- Supreme Court of the United States

Decided February 19, 2013
- Full case name: FTC v. Phoebe Putney Health System, Inc.
- Citations: 568 U.S. 216 (more)

Holding
- State-action immunity does not apply when the state has not clearly articulated and affirmatively expressed that its plan to enter the market will substantially lessen competition.

Court membership
- Chief Justice John Roberts Associate Justices Antonin Scalia · Anthony Kennedy Clarence Thomas · Ruth Bader Ginsburg Stephen Breyer · Samuel Alito Sonia Sotomayor · Elena Kagan

Case opinion
- Majority: Sotomayor, joined by unanimous

= FTC v. Phoebe Putney Health System, Inc. =

FTC v. Phoebe Putney Health System, Inc., , was a United States Supreme Court case in which the court held that state-action immunity does not apply when the state has not clearly articulated and affirmatively expressed that its plan to enter the market will substantially lessen competition.

==Background==

Under Georgia's Hospital Authorities Law (Law), political subdivisions may create special-purpose public entities called "hospital authorities" to provide "for the operation and maintenance of needed health care facilities in the several counties and municipalities of th[e] state." The Law permits authorities to "exercise public and essential governmental functions" and delegates to them numerous general powers, including the ability to acquire and lease hospitals and other public health facilities.

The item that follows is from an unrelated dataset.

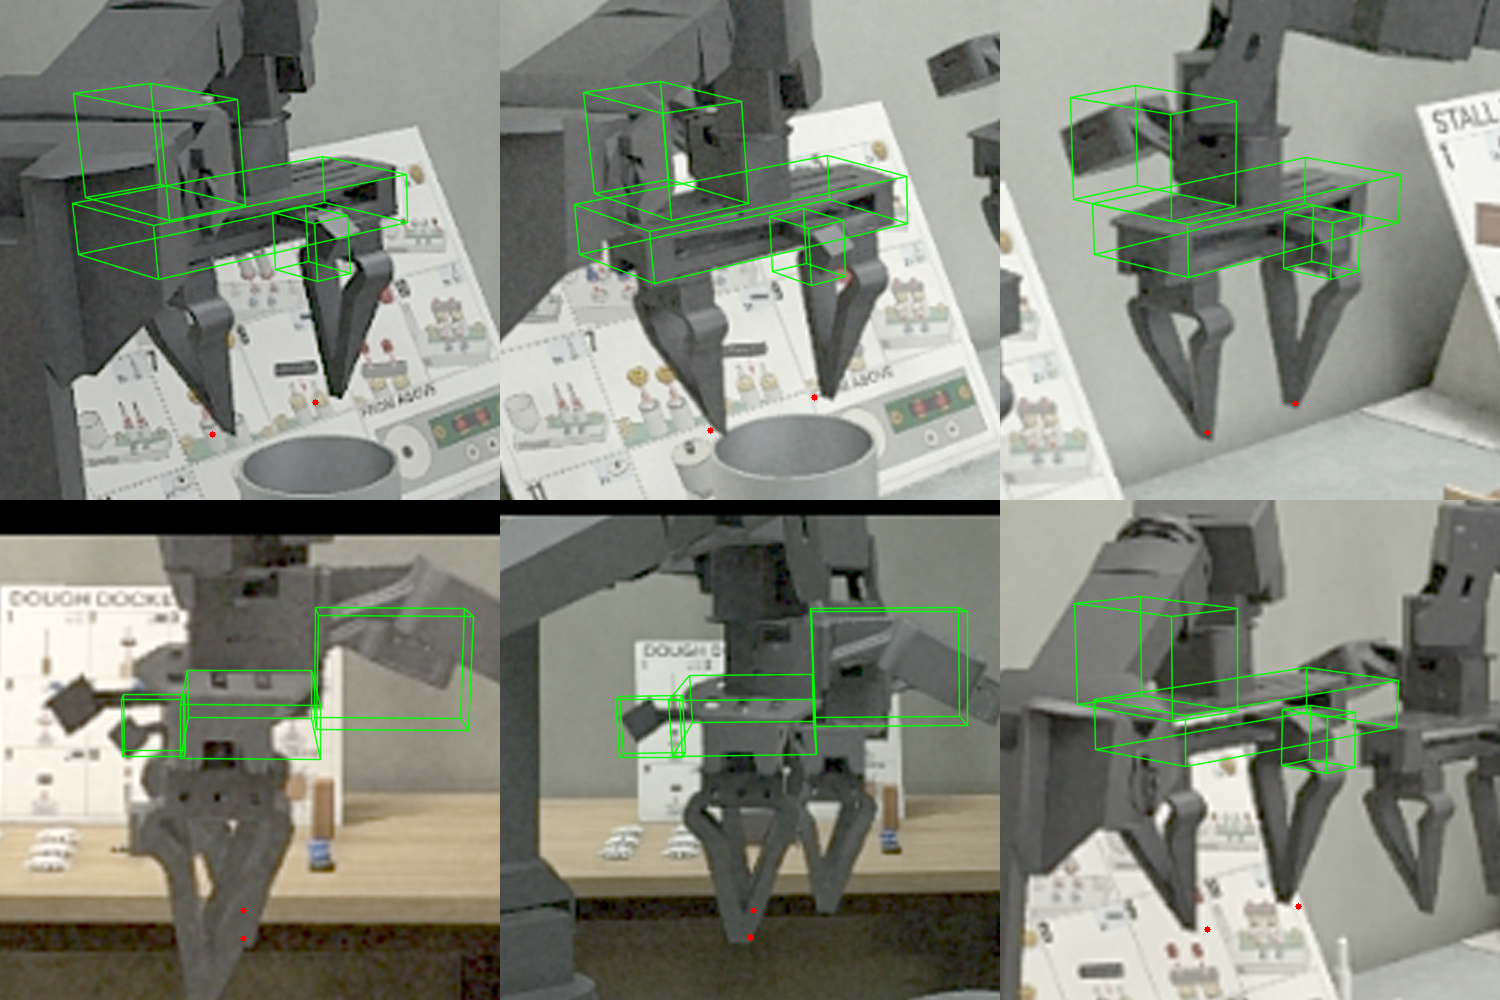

The Hospital Authority of Albany-Dougherty County (Authority) owns Phoebe Putney Memorial Hospital (Memorial), one of two hospitals in the county. The Authority formed two private nonprofit corporations to manage Memorial: Phoebe Putney Health System, Inc. (PPHS) and Phoebe Putney Memorial Hospital, Inc. (PPMH). After the Authority decided to purchase the second hospital in the county and lease it to a subsidiary of PPHS, the Federal Trade Commission (FTC) issued an administrative complaint alleging that the transaction would substantially reduce competition in the market for acute-care hospital services, in violation of §5 of the Federal Trade Commission Act and §7 of the Clayton Act. The FTC and Georgia subsequently sued the Authority, PPHS, PPMH, and others (collectively defendants), seeking to enjoin the transaction pending administrative proceedings.

The federal District Court denied the request for a preliminary injunction and granted the defendants' motion to dismiss, holding that the defendants were immune from antitrust liability under the state action doctrine. The Eleventh Circuit Court of Appeals affirmed. It concluded that the Authority, as a local governmental entity, was entitled to state-action immunity because the challenged anticompetitive conduct was a foreseeable result of the Law. The court reasoned that the state legislature could have readily anticipated an anticompetitive effect, given the breadth of the powers delegated to hospital authorities, particularly leasing and acquisition powers that could lead to consolidation of hospital ownership.

==Opinion of the court==

The Supreme Court issued an opinion on February 19, 2013.